The NGF-specific receptor activation via tyrosine kinase (TrkA) differs from the activations induced by hormones and other growth factors, which exhibit mainly G protein-mediated protein kinase activations. Much data have been reported on a cross-talk or transactivation of the NGF receptors with the adrenergic or G protein-coupled receptors, which could be demon­strated in the receptor signaling mechanisms of the different receptor-mediated activations. The receptor p75NTR is involved in the regulation of the programmed cell death during the neurogenesis and the NGF withdrawal.

The main NGF secreting cells are the mast cells, eosinophils, monocytes, lymphocytes, fibroblasts, the smooth muscle and endothelial cells. These cells not only secret NGF but also bear its receptors playing a central role in the inflammatory, allergic and immune diseases. Some of these cells possess receptors for corticotropin-releasing hormone (CRH) and adrenergic receptors. The enhanced sympathoadrenal activity and the catecholamine release thereby may contribute to the activation of these cells resulting in a cytokine release. The cytokines and the NGF interactions can modify the immune reactions leading to a T helper 2 dominance, acting towards the direction of cell survival.

The increased adrenergic receptor activity is responsible for the hypertrophy of the glands, the adipose and muscle tissues. NGF plays a role in the interaction between the target cells and the axon terminals of sympathetic and sensory neurons. On another way, NGF as a trophic factor increases the density of the sympathetic innervation and the adrenergic receptor expression. The increased catecholamine levels induce a resistance to insulin, thereby contributing to the damage of the muscle cells and adipocytes. The catecholamine cytotoxicity and the chronic stimulation of the adrenergic receptors lead to the tissue hypertrophy and an increase in the sympathetic neuron apoptosis. The NGF stimulated angiogenetic effect associates with the hypertrophy and the severity of atherosclerosis. A transactivation between the adenosine and the TrkA receptor activations have been demonstrated after tissue injury caused by hypoxia.

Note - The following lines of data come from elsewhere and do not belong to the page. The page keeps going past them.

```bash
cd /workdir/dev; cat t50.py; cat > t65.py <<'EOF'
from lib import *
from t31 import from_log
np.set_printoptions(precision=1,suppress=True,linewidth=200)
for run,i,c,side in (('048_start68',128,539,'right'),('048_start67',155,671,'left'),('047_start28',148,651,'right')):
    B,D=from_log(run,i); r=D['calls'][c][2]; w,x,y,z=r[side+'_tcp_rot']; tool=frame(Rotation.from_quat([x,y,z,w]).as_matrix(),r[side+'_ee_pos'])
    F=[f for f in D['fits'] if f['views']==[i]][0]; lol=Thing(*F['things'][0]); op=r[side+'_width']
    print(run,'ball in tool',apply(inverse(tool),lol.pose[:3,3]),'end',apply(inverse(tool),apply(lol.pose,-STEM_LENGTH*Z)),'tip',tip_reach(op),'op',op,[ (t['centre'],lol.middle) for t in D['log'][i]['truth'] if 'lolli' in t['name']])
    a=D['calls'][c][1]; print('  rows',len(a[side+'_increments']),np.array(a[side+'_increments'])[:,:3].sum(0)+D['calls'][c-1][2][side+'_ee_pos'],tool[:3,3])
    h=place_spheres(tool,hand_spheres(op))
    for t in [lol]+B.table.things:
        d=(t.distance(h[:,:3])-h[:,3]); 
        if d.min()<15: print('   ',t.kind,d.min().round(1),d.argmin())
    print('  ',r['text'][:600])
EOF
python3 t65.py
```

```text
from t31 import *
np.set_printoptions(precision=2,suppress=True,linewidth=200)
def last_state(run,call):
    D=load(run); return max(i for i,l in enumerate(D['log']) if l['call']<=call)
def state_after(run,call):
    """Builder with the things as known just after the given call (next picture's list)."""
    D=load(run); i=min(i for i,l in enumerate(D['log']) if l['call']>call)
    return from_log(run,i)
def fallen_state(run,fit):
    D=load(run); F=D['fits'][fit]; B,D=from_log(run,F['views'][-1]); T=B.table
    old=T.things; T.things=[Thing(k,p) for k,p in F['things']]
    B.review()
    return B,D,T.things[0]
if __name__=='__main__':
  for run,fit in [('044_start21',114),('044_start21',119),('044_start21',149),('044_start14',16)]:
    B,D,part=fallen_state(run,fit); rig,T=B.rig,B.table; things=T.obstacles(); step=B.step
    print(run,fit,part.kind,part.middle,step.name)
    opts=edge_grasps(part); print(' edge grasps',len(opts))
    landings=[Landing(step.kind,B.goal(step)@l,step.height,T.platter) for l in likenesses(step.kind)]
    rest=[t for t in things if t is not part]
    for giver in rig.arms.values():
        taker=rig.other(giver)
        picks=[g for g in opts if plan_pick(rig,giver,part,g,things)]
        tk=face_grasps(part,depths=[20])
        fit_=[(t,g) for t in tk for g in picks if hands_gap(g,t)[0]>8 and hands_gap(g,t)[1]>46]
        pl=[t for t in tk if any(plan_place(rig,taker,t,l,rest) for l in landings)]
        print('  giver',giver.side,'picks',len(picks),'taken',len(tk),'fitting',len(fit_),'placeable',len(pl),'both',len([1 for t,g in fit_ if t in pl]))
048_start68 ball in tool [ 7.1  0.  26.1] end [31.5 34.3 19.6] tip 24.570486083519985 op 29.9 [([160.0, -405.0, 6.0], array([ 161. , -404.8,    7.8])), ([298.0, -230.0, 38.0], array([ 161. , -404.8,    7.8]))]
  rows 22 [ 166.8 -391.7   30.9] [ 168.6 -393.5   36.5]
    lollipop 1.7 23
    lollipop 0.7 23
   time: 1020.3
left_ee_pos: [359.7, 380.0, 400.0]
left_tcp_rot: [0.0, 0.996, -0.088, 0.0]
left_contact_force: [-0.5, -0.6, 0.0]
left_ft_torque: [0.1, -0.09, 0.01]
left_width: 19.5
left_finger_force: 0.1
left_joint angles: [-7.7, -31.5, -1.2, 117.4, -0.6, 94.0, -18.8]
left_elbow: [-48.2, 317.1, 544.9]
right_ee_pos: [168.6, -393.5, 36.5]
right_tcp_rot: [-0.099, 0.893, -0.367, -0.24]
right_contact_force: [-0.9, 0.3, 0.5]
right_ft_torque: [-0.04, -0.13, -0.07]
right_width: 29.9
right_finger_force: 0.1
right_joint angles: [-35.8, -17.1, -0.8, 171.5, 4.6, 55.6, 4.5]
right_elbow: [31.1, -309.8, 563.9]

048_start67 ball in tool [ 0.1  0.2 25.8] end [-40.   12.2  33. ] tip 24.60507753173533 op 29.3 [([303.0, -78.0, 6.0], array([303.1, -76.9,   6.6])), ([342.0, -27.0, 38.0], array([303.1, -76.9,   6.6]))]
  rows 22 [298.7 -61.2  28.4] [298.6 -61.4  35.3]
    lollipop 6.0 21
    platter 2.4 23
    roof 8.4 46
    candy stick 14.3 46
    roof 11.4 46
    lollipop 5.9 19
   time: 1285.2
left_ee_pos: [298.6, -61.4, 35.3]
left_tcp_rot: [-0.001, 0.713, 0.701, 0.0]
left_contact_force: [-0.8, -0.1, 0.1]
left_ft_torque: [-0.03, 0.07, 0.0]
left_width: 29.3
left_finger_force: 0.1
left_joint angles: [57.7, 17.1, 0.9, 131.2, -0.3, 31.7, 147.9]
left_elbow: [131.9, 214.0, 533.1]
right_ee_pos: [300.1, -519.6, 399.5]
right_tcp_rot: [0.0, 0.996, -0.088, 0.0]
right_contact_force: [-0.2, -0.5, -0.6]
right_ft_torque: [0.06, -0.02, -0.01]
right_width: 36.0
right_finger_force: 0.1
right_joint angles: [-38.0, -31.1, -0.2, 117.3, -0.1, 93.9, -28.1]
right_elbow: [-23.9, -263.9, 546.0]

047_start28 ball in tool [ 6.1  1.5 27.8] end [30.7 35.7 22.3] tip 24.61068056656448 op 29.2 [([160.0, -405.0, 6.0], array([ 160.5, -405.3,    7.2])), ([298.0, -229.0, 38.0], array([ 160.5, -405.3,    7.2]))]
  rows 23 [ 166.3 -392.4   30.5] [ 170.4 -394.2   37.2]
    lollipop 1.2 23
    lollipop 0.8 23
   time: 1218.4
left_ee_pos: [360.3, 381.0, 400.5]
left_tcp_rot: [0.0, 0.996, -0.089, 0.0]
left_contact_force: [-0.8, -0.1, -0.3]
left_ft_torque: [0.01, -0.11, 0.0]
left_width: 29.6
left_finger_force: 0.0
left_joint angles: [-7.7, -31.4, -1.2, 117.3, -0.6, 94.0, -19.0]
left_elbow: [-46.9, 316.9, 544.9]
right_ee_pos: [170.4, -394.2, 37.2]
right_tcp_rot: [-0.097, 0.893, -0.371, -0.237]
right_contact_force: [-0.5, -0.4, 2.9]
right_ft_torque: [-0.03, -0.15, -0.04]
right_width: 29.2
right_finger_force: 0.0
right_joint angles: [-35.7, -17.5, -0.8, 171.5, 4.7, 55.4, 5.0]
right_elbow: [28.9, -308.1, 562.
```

In brief, NGF exerts a relevant role in the tissue repair via improving the sympathetic innervation, the cell survival mechanisms and the inflammatory and immunocompetent cell activations.

The endocrine diseases, particularly the autoimmune disorders, respresent a network of the neural, hormonal and immune processes. The hormones associating with the increased cate­cholamine release and the enhanced sympathoadrenal activity could contribute to the T helper 2 dominance, the tissue hypertrophy and the cardiovascular damage. It is no doubt that NGF is involved in the development of cardiac diseases, inducing hypertrophy through its modulating effects. The thyroid hormones promote the trophical effect of NGF via the transduction of the cell survival signal. An increased activation of the hypothalamic-pituitary-adrenal axis could be detected in diabetes mellitus. The damages of the adipose and muscle tissues exhibit a complexity of the neural, hormonal and immuno-inflammatory networks. It seems that the trophical effects of several growth factors and the durable stimulation of the adrenergic receptors may associate with the tissue hypertrophy and the enhanced apoptosis. The deterioration of the sympathetic and sensory innervations affects a wide spectrum of the tissues causing thyroid, diabetes and other endocrine diseases. The overloaded sympatho­adrenal activity and the other chronic stimulating factors also affect the cardiovascular tissues. It seems that this affection can not be avoided. Early revealing of the endocrine dysfunctions should be the most important for the prevention of the cardiovascular diseases.

The neural, hormonal, inflammatory and immune processes form a network not only at the tissue levels but also at the cellular levels. NGF plays a modulatory role in this network and contributes to the best homeostasis of the patients.